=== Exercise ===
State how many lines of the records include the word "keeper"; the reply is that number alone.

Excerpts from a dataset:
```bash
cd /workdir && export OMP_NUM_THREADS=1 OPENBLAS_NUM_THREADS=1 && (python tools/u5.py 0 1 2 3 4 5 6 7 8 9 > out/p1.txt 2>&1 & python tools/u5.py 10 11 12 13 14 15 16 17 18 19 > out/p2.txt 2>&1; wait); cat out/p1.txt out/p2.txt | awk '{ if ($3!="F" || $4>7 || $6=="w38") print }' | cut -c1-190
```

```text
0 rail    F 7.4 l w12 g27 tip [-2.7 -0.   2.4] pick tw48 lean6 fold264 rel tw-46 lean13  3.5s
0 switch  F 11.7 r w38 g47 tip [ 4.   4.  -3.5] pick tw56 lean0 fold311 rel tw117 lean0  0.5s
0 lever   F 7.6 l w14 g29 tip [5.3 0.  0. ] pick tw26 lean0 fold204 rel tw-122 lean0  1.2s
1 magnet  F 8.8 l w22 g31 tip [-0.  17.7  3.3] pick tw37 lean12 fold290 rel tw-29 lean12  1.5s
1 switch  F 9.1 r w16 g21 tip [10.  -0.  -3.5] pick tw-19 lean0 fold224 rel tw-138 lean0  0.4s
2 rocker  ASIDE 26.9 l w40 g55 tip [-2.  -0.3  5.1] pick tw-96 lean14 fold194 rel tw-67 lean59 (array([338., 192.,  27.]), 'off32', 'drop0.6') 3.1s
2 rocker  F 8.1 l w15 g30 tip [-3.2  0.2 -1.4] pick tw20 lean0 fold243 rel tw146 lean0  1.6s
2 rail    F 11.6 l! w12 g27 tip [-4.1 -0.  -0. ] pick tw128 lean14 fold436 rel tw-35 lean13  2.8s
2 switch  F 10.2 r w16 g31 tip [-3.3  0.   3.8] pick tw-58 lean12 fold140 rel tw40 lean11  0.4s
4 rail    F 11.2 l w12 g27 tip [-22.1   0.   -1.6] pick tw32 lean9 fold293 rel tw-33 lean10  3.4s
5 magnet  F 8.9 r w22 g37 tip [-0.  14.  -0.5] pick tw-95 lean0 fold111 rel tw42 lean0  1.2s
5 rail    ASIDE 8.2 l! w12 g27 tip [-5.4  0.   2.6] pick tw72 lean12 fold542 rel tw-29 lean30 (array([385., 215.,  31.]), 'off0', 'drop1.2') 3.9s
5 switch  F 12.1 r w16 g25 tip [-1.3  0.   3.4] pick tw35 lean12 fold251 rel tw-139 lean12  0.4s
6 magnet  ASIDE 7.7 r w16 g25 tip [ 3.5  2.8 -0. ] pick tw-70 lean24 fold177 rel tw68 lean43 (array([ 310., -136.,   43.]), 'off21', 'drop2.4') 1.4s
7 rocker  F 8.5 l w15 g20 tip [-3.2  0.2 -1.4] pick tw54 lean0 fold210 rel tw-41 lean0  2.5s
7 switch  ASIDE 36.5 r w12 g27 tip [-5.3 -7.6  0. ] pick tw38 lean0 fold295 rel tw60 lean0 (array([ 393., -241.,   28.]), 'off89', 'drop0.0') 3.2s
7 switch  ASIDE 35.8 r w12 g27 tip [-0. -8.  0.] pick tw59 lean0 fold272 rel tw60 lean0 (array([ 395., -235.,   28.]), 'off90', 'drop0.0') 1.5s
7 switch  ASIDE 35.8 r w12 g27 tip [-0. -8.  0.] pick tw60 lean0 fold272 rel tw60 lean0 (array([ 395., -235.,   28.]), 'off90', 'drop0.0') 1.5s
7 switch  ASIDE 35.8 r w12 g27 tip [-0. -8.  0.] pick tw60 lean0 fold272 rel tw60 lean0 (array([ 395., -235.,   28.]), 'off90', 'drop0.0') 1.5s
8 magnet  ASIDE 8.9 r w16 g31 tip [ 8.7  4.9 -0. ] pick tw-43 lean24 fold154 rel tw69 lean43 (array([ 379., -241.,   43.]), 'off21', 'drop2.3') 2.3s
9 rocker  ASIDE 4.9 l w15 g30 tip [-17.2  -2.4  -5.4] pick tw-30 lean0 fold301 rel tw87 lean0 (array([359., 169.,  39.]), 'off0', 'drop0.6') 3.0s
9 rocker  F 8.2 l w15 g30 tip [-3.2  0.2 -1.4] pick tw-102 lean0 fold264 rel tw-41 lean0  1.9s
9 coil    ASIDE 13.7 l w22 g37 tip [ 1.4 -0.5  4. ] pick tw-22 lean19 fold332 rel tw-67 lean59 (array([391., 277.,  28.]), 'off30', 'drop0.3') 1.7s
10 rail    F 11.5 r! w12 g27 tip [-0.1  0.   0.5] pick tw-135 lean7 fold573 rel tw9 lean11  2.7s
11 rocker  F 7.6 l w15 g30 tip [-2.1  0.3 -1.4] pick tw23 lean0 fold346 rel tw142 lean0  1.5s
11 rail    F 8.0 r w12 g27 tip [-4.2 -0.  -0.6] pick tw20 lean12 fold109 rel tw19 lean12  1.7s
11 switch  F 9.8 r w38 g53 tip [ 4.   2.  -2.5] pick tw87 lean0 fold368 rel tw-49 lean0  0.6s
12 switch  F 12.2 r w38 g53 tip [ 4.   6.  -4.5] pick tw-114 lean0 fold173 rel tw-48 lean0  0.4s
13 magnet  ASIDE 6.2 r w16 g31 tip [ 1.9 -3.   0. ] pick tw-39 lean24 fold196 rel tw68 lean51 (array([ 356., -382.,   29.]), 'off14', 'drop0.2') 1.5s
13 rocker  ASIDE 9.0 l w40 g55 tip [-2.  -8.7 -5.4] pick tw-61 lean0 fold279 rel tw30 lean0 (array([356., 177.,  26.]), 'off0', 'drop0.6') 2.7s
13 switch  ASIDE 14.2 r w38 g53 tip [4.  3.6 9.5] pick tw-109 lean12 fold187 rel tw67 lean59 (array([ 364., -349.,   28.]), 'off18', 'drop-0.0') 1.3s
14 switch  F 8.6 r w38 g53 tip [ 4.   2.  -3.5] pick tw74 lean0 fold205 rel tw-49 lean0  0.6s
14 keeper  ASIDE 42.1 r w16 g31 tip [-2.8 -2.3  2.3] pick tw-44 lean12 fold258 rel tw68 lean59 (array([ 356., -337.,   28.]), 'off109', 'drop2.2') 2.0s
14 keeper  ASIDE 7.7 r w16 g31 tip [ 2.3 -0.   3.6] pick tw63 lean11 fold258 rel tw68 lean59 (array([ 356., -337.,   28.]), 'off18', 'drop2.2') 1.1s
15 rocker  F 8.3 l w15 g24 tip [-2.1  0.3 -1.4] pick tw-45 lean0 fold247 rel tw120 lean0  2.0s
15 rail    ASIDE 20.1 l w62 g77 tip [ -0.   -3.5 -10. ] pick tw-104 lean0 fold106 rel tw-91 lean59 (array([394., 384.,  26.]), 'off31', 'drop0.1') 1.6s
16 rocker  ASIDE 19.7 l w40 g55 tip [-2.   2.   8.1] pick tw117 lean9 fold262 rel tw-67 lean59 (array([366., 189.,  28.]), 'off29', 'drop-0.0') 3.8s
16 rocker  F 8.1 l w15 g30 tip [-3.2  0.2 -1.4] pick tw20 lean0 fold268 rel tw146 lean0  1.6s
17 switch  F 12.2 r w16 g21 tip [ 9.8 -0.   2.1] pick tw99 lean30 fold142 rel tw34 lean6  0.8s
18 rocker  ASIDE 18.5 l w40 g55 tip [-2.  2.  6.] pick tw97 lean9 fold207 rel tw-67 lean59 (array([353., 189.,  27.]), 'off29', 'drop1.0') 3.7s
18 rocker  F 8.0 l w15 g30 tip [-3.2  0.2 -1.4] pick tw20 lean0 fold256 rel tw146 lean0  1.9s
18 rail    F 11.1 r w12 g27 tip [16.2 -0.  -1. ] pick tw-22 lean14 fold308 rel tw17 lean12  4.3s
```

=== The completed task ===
2